Jewish refugees from Eastern Europe migrated to New York at the turn of the 20th century, where they resided in areas with other immigrants, such as the Italians. As a result, Jewish Americans became interested in rainbow cookies and altered them to fit their own dietary needs, substituting margarine for the original butter. We went one step further using Italian extra virgin olive oil to keep it dairy free, but with a healthier twist that seemed perfect for these Jewish Italian cookies. They are also credited with the change to a rainbow design that we see today, which changed the white layer to yellow. Sometimes you can find them in blue and white for Hanukkah celebrations.
- Cook Time
- Prep Time
- 36 cookiesServings
- 3 cups all-purpose flour
- 1½ teaspoons sea salt
- 1½ cups (12 ounces) packed almond paste, room temperature
- 1½ cups Colavita Extra Virgin Olive Oil
- 1½ cups sugar
- ½ cup milk
- 6 large eggs, yolks and whites separated
- 1½ teaspoons almond extract
- ½ teaspoon each red and green natural food coloring, plus more as needed
- ½ cup apricot preserves
- ½ cup raspberry preserves
- 3 cups dark chocolate chips
1. Preheat oven to 350°F and grease three (3) 9x13-inch baking pans with olive oil. Line baking pans with parchment paper sling, pushing parchment into corners and up sides of pans.

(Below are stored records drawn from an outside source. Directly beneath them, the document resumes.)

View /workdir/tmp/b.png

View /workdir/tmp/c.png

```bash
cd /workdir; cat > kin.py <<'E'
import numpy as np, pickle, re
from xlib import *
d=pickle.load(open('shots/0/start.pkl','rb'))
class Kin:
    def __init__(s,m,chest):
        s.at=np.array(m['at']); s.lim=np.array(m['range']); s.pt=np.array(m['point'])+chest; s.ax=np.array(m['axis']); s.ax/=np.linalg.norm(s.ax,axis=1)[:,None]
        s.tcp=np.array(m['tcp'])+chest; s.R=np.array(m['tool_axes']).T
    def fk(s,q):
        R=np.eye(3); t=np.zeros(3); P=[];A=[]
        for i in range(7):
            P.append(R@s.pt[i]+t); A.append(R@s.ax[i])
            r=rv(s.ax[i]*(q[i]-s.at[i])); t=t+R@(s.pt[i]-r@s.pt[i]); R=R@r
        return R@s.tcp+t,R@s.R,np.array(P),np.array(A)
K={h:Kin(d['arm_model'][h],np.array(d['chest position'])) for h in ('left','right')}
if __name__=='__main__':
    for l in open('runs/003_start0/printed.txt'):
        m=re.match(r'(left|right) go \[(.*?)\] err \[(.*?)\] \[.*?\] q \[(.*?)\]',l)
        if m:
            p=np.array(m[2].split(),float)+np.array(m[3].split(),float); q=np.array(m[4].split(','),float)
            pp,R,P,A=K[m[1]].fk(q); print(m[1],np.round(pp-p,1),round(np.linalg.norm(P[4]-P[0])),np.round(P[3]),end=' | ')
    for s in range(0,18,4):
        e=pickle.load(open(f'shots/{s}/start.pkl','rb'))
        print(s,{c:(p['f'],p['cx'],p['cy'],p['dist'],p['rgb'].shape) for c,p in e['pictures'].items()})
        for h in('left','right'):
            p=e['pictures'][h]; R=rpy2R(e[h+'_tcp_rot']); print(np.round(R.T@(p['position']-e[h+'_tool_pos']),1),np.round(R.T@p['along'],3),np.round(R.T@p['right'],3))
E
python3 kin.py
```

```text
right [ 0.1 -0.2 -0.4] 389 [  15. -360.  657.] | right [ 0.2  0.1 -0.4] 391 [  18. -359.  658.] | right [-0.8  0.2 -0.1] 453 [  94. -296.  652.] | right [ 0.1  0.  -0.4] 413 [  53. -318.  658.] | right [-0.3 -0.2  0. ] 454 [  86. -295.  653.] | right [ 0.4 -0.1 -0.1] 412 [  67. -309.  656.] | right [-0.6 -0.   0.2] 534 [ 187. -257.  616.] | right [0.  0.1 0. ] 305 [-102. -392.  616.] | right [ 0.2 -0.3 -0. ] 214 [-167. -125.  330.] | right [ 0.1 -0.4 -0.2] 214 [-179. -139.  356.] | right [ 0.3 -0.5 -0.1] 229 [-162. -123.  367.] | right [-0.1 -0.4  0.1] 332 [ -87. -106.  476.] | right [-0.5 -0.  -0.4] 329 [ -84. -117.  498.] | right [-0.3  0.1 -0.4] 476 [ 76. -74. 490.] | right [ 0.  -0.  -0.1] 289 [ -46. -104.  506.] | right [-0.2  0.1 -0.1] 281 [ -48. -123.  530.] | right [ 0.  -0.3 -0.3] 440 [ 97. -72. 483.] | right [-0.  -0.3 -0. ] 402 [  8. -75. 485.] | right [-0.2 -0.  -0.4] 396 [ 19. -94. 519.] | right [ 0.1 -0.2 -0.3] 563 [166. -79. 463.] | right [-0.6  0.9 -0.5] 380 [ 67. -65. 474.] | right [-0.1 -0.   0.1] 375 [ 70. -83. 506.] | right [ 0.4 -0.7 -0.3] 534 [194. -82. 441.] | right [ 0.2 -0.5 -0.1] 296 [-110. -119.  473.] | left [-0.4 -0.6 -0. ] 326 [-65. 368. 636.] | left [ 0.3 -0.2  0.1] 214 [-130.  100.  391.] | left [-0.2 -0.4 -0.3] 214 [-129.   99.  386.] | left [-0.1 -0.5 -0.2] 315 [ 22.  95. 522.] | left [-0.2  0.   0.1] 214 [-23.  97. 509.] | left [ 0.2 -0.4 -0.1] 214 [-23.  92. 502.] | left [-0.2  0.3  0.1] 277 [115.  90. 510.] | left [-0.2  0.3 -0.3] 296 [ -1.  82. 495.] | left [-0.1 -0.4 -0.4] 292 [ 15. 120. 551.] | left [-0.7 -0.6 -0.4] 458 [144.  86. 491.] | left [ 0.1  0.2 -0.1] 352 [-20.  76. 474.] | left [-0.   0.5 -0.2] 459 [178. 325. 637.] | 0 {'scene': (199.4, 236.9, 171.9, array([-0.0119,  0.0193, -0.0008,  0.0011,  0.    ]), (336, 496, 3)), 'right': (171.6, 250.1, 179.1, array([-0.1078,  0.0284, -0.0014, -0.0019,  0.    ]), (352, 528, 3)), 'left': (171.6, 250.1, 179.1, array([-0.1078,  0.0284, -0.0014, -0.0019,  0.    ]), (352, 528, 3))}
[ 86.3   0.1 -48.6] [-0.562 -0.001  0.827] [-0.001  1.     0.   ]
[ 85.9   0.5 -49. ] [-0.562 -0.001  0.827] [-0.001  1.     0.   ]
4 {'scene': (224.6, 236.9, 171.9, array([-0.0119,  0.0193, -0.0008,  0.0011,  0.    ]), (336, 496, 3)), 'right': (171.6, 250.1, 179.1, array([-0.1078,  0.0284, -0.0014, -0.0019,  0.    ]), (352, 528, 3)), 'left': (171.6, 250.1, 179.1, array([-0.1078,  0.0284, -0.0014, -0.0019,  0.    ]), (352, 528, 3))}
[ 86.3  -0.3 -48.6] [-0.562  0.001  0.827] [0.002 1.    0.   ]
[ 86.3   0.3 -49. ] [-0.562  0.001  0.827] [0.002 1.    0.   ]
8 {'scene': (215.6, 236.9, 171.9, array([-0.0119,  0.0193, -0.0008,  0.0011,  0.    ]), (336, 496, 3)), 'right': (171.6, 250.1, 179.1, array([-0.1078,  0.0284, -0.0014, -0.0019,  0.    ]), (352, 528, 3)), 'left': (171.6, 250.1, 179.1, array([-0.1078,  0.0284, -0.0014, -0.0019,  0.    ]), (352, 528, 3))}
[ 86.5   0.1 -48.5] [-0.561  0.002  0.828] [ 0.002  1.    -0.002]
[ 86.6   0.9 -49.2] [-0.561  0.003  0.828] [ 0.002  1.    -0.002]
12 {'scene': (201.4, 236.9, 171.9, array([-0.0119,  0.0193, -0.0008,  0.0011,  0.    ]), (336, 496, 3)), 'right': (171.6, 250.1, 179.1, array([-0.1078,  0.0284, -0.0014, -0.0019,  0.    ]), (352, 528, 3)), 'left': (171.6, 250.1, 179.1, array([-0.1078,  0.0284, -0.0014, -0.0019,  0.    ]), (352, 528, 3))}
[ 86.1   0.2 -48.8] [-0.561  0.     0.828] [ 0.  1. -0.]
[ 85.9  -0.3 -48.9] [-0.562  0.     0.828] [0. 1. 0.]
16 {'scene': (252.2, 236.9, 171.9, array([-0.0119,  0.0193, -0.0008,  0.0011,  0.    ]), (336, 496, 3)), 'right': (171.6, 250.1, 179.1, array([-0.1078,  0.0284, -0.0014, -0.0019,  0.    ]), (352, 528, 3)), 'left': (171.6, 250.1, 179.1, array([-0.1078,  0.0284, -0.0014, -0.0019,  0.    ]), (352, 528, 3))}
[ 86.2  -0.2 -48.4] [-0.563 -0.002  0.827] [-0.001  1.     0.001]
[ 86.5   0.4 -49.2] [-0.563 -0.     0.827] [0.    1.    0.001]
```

2. Sift flour and salt together in medium bowl. Finely grate almond paste into a separate large bowl. Whisk in olive oil, sugar, milk, egg yolks and almond extract until light in color, about 3 to 5 minutes. Mix in dry ingredients in 3 additions, mixing well between each addition, until just combined.
3. Whisk egg white in large bowl until stiff peaks form, about 1 minute. Fold egg whites into batter until just combined.
4. Spread one-third of the batter evenly into one of the prepared baking pans. Divide remaining batter evenly between 2 medium bowls. Add food coloring to each bowl. Stir gently to combine, adjusting shades as desired.
5. Spread red and green batters evenly into separate prepared baking pans. Bake, rotating baking pans halfway through, until edges are light golden-brown, or until a toothpick inserted into the center comes out clean, about 12 to 15 minutes. Let cool completely on wire rack before removing from baking pan, about 1 hour.
6. Transfer green layer onto a baking sheet. Spread apricot preserves evenly over green layer. Carefully place uncolored layer on top. Spread raspberry preserves evenly over uncolored layer. Top with red layer.
7. Microwave chocolate in small microwave-safe glass bowl on high for 1 minute, stirring every 30 seconds, until melted. Spread half the melted chocolate evenly over the red layer. Refrigerate until chocolate is set, about 15 minutes.
8. Microwave chocolate again on high for 1 minute, stirring every 30 seconds until melted. Flip cake over, chocolate-side-down, and spread the remaining melted chocolate evenly over the green layer. Refrigerate again until chocolate is set, about 15 minutes. Slice into 36 rectangles. Store in an airtight container at room temperature until ready to serve.
Tip: If your almond paste is too hard, simply microwave on high for 30 seconds until softened.